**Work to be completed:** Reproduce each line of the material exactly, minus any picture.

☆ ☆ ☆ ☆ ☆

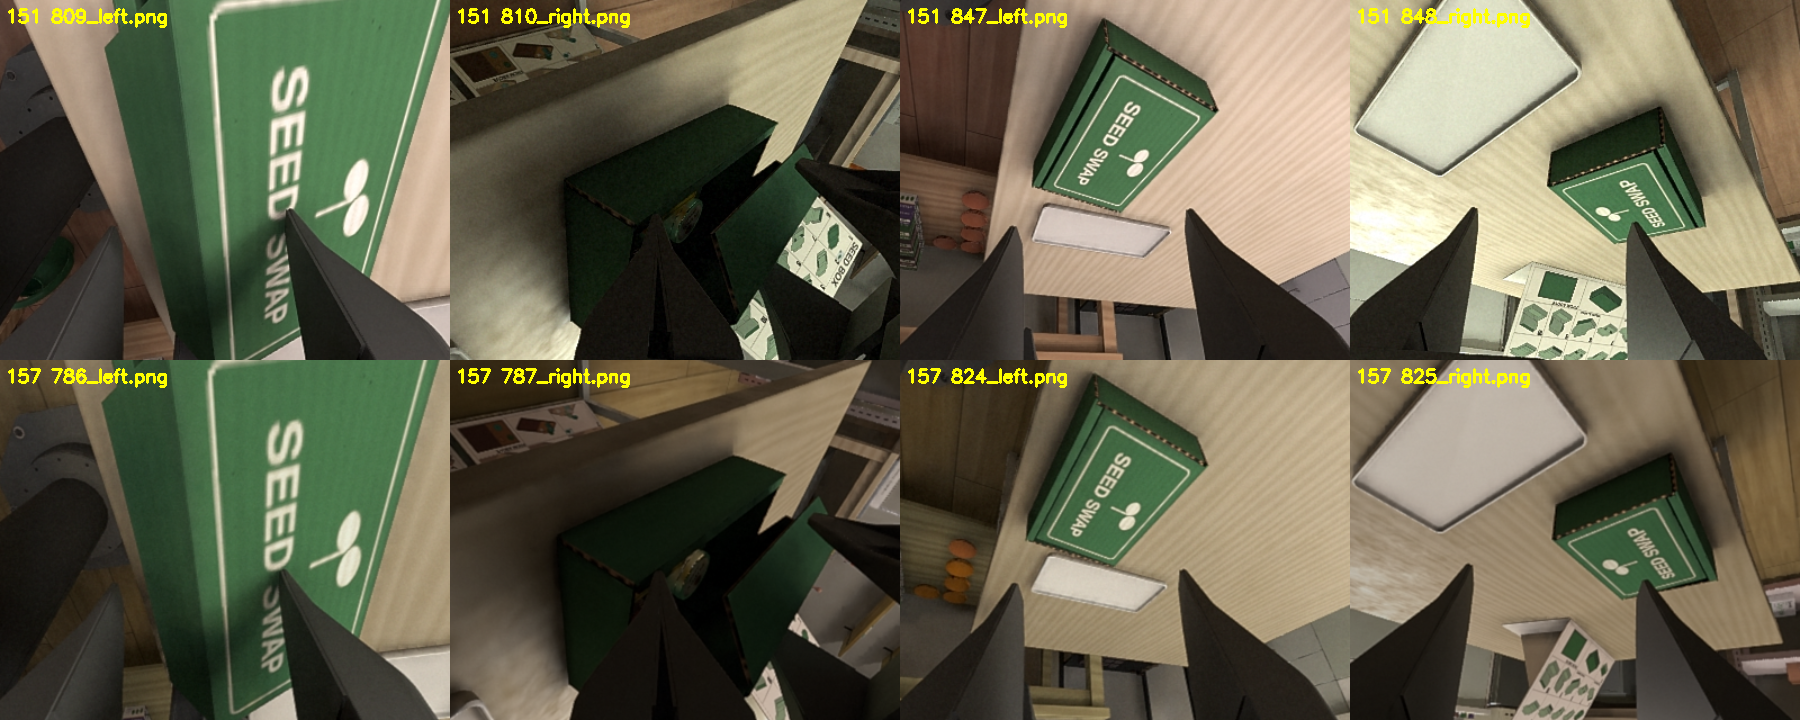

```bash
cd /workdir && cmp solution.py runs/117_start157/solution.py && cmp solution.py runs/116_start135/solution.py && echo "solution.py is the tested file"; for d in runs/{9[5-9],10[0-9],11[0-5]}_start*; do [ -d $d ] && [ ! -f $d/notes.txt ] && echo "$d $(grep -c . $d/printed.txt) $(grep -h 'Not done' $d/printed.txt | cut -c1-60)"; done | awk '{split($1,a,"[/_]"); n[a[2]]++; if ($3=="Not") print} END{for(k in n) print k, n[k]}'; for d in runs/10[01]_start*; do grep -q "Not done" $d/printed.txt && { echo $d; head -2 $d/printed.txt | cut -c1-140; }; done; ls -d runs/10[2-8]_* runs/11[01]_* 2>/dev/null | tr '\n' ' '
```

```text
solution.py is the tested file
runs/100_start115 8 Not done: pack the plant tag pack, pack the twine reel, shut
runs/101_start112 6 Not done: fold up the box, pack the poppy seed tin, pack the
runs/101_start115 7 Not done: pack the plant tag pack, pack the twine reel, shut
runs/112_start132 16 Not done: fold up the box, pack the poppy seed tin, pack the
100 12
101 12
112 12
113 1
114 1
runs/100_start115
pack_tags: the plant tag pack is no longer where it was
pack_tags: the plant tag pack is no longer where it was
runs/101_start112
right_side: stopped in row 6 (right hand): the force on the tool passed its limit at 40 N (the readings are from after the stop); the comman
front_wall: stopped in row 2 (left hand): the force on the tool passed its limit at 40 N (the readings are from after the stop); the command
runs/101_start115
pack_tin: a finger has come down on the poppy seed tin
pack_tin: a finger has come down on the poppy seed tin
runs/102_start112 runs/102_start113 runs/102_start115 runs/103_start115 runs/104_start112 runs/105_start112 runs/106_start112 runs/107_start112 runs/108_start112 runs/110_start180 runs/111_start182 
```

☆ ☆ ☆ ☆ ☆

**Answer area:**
```bash
cd /workdir && cmp solution.py runs/117_start157/solution.py && cmp solution.py runs/116_start135/solution.py && echo "solution.py is the tested file"; for d in runs/{9[5-9],10[0-9],11[0-5]}_start*; do [ -d $d ] && [ ! -f $d/notes.txt ] && echo "$d $(grep -c . $d/printed.txt) $(grep -h 'Not done' $d/printed.txt | cut -c1-60)"; done | awk '{split($1,a,"[/_]"); n[a[2]]++; if ($3=="Not") print} END{for(k in n) print k, n[k]}'; for d in runs/10[01]_start*; do grep -q "Not done" $d/printed.txt && { echo $d; head -2 $d/printed.txt | cut -c1-140; }; done; ls -d runs/10[2-8]_* runs/11[01]_* 2>/dev/null | tr '\n' ' '
```

```text
solution.py is the tested file
runs/100_start115 8 Not done: pack the plant tag pack, pack the twine reel, shut
runs/101_start112 6 Not done: fold up the box, pack the poppy seed tin, pack the
runs/101_start115 7 Not done: pack the plant tag pack, pack the twine reel, shut
runs/112_start132 16 Not done: fold up the box, pack the poppy seed tin, pack the
100 12
101 12
112 12
113 1
114 1
runs/100_start115
pack_tags: the plant tag pack is no longer where it was
pack_tags: the plant tag pack is no longer where it was
runs/101_start112
right_side: stopped in row 6 (right hand): the force on the tool passed its limit at 40 N (the readings are from after the stop); the comman
front_wall: stopped in row 2 (left hand): the force on the tool passed its limit at 40 N (the readings are from after the stop); the command
runs/101_start115
pack_tin: a finger has come down on the poppy seed tin
pack_tin: a finger has come down on the poppy seed tin
runs/102_start112 runs/102_start113 runs/102_start115 runs/103_start115 runs/104_start112 runs/105_start112 runs/106_start112 runs/107_start112 runs/108_start112 runs/110_start180 runs/111_start182 
```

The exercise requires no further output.